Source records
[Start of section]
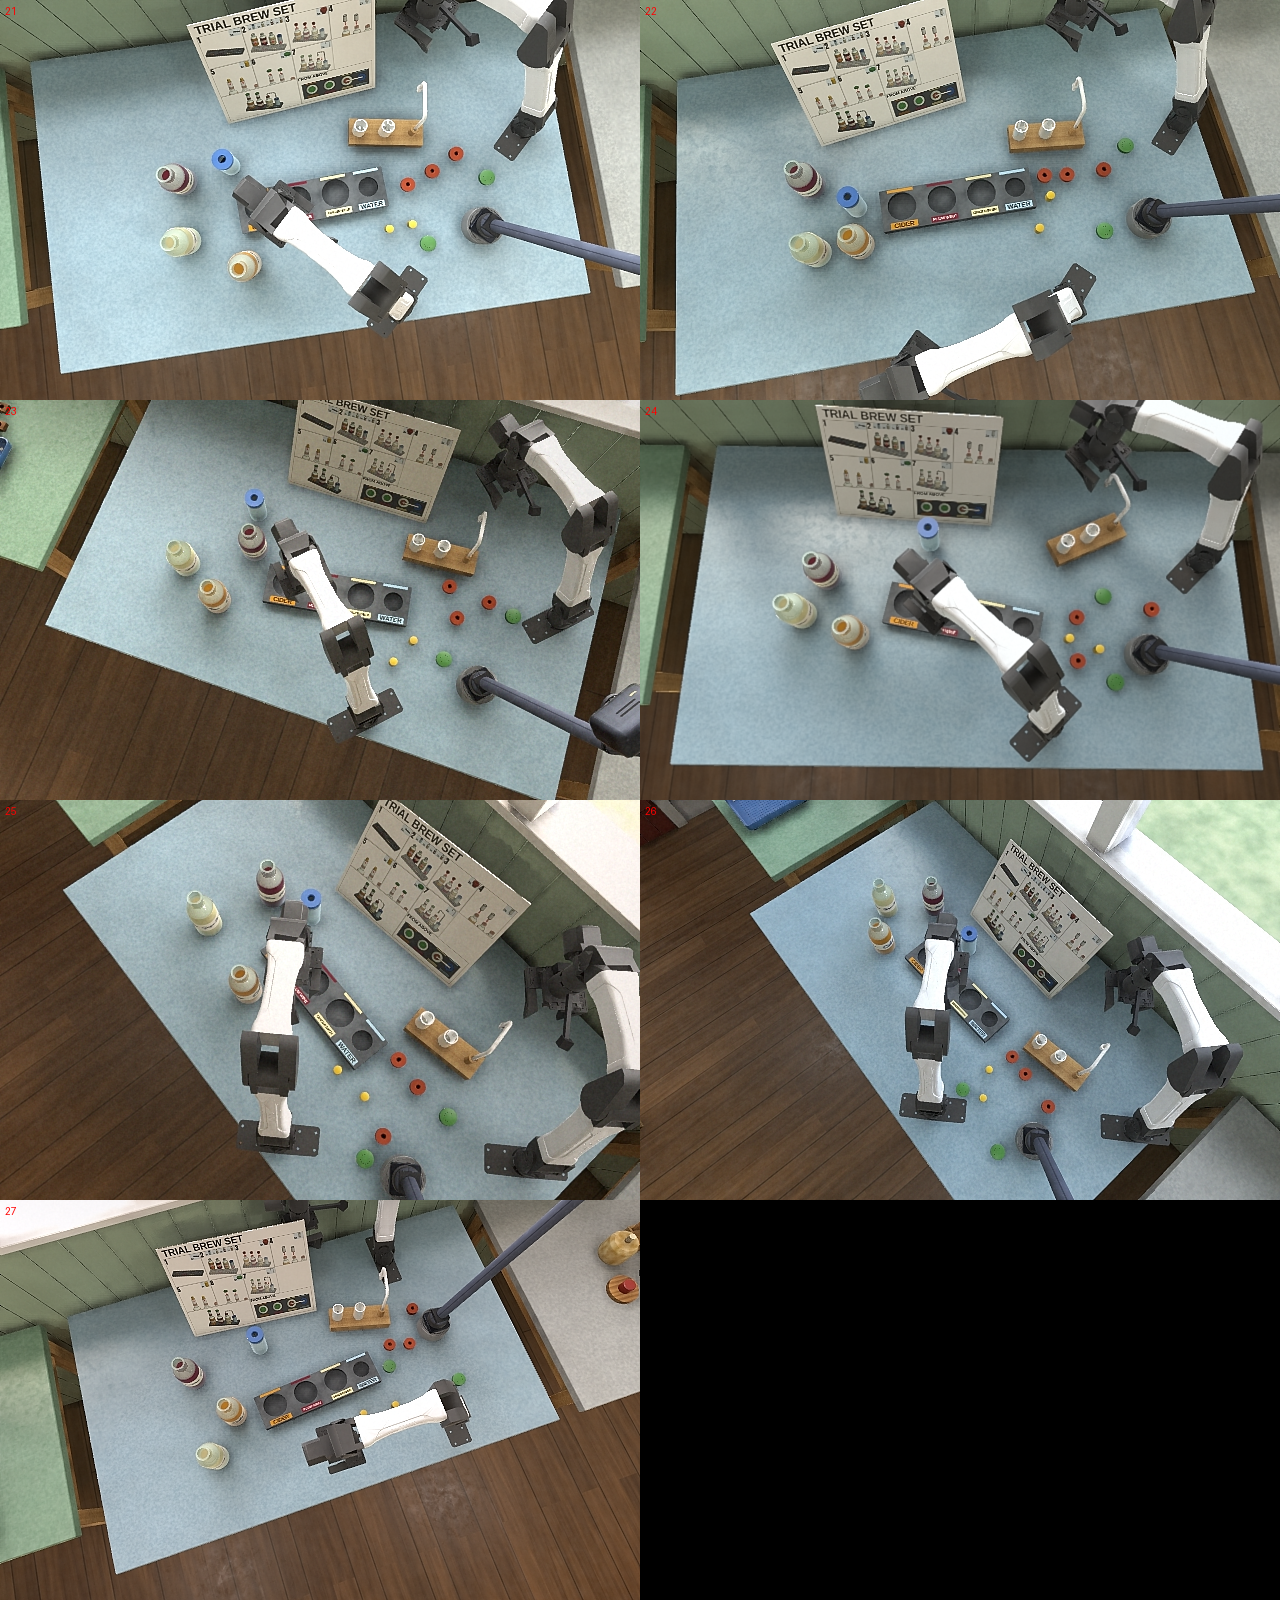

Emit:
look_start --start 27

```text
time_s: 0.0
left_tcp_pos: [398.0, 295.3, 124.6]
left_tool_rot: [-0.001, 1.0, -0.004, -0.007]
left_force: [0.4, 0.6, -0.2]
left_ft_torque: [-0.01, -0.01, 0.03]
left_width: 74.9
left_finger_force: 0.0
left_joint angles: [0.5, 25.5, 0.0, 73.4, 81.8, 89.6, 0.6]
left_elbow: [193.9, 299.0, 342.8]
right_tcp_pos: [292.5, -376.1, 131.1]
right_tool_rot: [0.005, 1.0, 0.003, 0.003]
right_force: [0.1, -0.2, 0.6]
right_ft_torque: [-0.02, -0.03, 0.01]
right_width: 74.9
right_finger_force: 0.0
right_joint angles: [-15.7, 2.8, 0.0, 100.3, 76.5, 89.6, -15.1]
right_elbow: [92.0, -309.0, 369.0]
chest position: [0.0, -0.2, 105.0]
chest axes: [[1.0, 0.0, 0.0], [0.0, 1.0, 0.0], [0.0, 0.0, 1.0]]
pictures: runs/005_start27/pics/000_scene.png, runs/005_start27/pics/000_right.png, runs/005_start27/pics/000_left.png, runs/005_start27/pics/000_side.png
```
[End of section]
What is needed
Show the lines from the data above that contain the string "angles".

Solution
left_joint angles: [0.5, 25.5, 0.0, 73.4, 81.8, 89.6, 0.6]
right_joint angles: [-15.7, 2.8, 0.0, 100.3, 76.5, 89.6, -15.1]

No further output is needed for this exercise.